Margaret Brainon: At that point, you talked about what happened at the state level. The Republican controlled state legislature passed a law that ends diversity programs, it does many things. But this requires professors to post their course courses- courses online and their contact information. Do you think it’s to scare? are you worried? Do your faculties focus on what they are doing?
Carter: Yes, I have spoken to our faculty through my faculty Senate and our leadership. There are some concerns, of course, because we have not done so before. We have got some time before applying it. We have put all the pieces of Senate Bill 1 which is the bill of the General Assembly in the Ohio state, in the implementation phase. We are still working through some details, but I tell you the principles of educational freedom, what is taught in the classroom, steps towards the discovery of scholars, research that we do here in Ohio kingdom, are things about which we are still very emotional, and I know that we are going to continue that work, and yet we will follow the law. We will still follow some federal policies that are coming out. We are ready and all that is ready to do it.
Margaret Brainon: Until that point, you noticed what Columbia University did in paying a fine of $ 200 million to settle its dispute with the Trump administration this week, they also agreed to an external monitor to assure the school diversity programs to be stamped. Does this example bother you? I mean- will you do this kind of deal?
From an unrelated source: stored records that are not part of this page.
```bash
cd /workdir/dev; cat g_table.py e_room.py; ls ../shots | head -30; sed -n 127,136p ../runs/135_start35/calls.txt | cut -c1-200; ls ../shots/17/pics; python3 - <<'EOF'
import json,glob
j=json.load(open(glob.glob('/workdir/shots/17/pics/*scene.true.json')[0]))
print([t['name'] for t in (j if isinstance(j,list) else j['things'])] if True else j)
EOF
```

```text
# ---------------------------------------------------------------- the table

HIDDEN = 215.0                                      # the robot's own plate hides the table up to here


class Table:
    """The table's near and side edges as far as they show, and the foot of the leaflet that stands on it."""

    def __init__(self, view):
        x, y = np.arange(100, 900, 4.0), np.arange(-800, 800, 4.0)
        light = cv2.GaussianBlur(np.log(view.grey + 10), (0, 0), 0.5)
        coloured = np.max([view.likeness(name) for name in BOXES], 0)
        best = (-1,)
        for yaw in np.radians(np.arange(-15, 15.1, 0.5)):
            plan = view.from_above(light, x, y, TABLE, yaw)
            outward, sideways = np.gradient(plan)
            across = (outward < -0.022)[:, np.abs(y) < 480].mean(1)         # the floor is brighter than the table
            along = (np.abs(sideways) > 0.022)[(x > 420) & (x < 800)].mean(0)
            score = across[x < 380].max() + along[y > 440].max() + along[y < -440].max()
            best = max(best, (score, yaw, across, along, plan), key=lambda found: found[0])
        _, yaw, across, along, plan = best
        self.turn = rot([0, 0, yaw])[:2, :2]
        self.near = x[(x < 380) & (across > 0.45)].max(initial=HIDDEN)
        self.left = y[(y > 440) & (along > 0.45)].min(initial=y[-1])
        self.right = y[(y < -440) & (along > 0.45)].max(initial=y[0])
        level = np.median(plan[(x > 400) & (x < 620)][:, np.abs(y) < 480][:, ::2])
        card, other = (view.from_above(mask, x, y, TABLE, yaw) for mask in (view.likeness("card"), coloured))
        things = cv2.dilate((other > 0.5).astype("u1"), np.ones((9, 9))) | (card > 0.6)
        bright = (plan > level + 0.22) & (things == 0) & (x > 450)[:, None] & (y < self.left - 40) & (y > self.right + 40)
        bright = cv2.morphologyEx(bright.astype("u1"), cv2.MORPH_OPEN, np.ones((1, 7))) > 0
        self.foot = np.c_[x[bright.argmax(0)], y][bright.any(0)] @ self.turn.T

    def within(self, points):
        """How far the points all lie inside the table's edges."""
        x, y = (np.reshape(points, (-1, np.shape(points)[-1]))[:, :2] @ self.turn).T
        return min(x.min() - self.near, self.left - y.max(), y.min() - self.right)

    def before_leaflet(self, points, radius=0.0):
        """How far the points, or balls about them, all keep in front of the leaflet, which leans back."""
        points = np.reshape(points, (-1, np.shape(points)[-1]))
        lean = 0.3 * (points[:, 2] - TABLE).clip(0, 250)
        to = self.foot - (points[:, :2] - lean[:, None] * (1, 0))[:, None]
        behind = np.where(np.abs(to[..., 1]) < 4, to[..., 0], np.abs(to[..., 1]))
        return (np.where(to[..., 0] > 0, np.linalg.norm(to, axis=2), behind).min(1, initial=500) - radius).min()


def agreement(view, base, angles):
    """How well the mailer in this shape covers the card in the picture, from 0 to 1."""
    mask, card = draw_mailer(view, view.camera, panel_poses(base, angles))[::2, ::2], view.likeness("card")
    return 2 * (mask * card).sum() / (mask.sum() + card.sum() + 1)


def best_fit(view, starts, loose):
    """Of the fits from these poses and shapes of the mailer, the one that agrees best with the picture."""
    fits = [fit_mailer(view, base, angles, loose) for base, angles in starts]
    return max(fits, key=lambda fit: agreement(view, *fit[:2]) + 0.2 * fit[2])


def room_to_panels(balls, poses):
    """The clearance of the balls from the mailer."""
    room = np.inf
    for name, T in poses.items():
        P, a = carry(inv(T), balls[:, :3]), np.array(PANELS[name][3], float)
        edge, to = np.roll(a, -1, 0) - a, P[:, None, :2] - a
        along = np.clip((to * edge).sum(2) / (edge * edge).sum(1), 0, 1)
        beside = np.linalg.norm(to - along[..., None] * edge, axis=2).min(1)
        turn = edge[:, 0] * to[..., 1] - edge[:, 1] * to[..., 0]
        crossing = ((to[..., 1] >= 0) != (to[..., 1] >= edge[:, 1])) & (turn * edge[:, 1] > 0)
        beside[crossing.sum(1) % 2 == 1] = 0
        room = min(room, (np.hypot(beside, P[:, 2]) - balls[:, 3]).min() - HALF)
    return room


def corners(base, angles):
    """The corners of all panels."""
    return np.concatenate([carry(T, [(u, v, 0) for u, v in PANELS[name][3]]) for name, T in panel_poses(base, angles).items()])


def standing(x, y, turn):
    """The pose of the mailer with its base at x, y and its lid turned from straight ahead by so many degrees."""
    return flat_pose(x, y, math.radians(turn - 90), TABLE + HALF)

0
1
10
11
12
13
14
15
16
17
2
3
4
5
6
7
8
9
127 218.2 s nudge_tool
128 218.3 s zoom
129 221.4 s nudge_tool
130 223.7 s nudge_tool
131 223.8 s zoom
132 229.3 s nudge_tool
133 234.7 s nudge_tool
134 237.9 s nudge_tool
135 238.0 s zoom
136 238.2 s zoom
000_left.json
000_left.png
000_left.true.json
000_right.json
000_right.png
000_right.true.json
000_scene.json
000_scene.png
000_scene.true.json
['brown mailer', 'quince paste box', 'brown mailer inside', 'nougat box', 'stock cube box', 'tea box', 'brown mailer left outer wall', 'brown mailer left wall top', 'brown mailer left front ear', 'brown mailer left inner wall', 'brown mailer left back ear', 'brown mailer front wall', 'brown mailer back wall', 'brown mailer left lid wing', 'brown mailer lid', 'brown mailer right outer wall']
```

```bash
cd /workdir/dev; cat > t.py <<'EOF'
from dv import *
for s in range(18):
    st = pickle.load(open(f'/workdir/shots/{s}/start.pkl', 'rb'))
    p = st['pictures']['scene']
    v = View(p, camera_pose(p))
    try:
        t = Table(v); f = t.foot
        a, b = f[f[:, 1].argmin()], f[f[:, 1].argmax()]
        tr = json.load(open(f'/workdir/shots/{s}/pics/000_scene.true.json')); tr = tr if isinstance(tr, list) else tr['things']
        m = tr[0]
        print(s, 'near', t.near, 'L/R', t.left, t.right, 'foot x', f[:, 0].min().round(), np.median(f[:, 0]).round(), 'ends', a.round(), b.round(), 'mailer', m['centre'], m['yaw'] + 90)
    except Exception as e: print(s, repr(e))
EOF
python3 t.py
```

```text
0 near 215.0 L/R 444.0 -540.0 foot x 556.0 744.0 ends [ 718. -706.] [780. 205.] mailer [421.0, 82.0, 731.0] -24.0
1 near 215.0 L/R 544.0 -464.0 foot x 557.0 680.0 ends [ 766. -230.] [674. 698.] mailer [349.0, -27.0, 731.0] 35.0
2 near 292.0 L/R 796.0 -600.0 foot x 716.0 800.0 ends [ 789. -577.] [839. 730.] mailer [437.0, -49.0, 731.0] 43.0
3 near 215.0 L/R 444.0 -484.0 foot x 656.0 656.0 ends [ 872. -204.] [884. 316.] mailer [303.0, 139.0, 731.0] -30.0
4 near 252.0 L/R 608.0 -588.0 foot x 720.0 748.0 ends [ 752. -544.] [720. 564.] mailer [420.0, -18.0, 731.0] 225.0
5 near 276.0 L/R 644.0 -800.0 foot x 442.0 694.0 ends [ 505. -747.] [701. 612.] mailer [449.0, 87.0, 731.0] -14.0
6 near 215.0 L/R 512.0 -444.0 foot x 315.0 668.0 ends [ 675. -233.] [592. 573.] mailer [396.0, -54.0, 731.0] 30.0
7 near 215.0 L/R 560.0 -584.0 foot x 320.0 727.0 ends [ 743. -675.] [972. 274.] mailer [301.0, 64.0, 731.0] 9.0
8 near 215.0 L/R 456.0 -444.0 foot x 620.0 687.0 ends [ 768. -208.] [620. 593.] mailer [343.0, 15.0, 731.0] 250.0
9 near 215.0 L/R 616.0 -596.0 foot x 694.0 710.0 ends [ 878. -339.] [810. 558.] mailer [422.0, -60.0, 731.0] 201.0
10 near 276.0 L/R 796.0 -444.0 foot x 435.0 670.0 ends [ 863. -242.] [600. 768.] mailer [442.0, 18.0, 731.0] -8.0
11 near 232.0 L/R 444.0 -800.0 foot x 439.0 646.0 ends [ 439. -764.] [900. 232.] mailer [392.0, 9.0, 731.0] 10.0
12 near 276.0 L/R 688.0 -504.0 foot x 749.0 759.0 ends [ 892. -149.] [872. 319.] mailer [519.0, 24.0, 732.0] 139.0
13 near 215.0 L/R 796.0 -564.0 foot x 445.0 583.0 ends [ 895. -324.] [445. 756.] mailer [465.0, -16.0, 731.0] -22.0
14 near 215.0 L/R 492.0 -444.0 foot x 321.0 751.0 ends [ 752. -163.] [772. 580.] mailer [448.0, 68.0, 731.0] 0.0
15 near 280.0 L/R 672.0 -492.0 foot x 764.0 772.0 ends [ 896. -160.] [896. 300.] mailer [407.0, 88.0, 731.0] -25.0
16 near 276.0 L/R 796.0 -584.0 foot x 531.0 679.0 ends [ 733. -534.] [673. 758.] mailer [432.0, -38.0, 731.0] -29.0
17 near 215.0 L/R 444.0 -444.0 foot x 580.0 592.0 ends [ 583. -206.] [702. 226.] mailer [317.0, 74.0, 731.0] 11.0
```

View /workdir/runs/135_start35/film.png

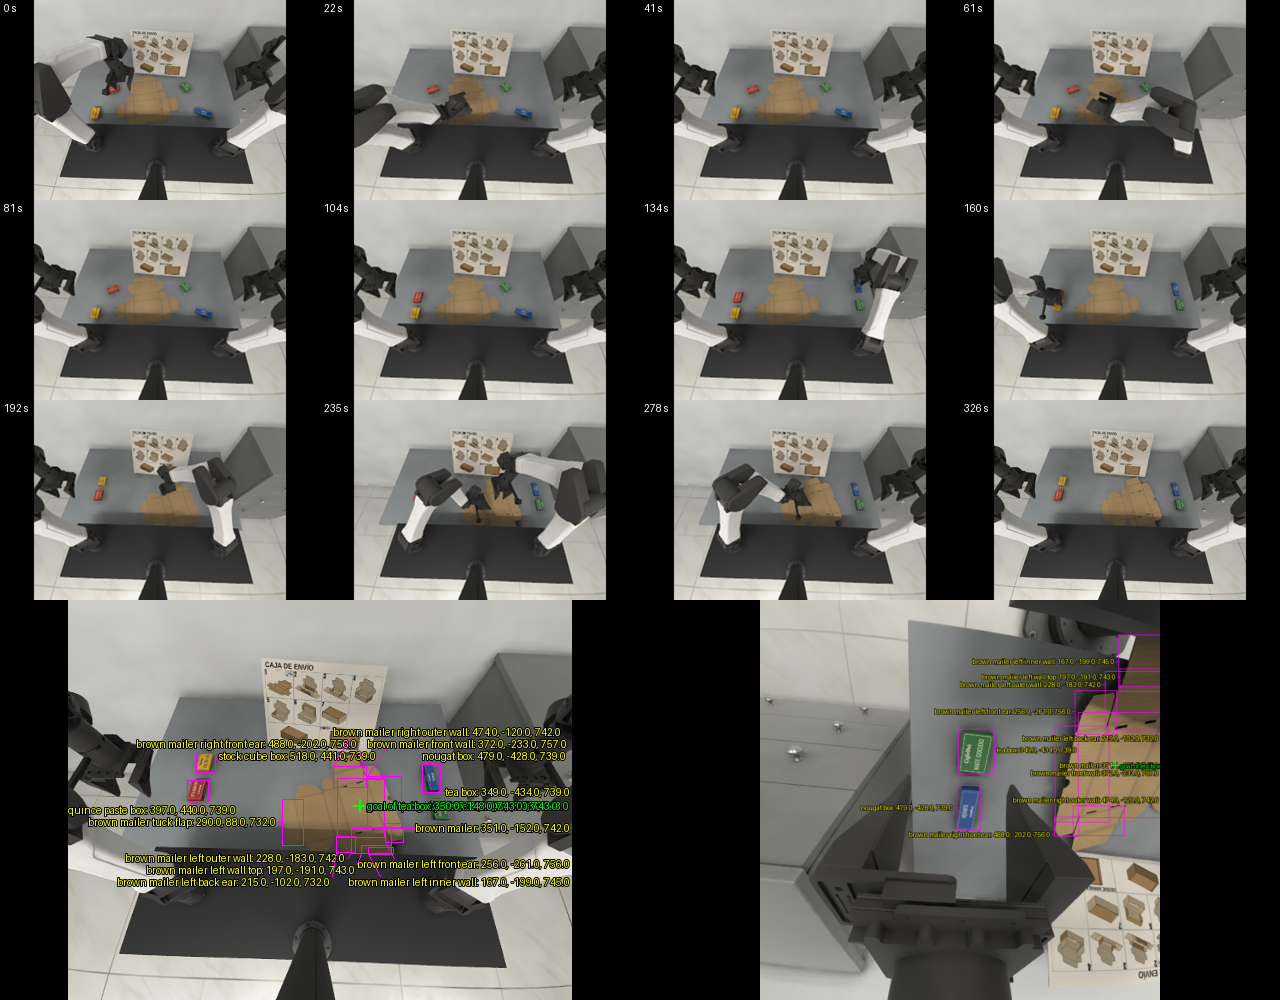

Carter: Okay, I can’t talk to those institutions because I am not leading them. I know that President Shipman and some other Ivy League President are both colleagues, and they think I think what I would say in survival mode. Very clearly, we are not going through anyone from here in Ohio state, nor do I think we will. I mean, obviously we have a new state law. We are a public institution, so this means that we are going to be transparent and have put everything that we do to Ohio state, people and the whole country.
Margaret Brainon: We will see what happens. Best wishes to you, sir. We will come back right.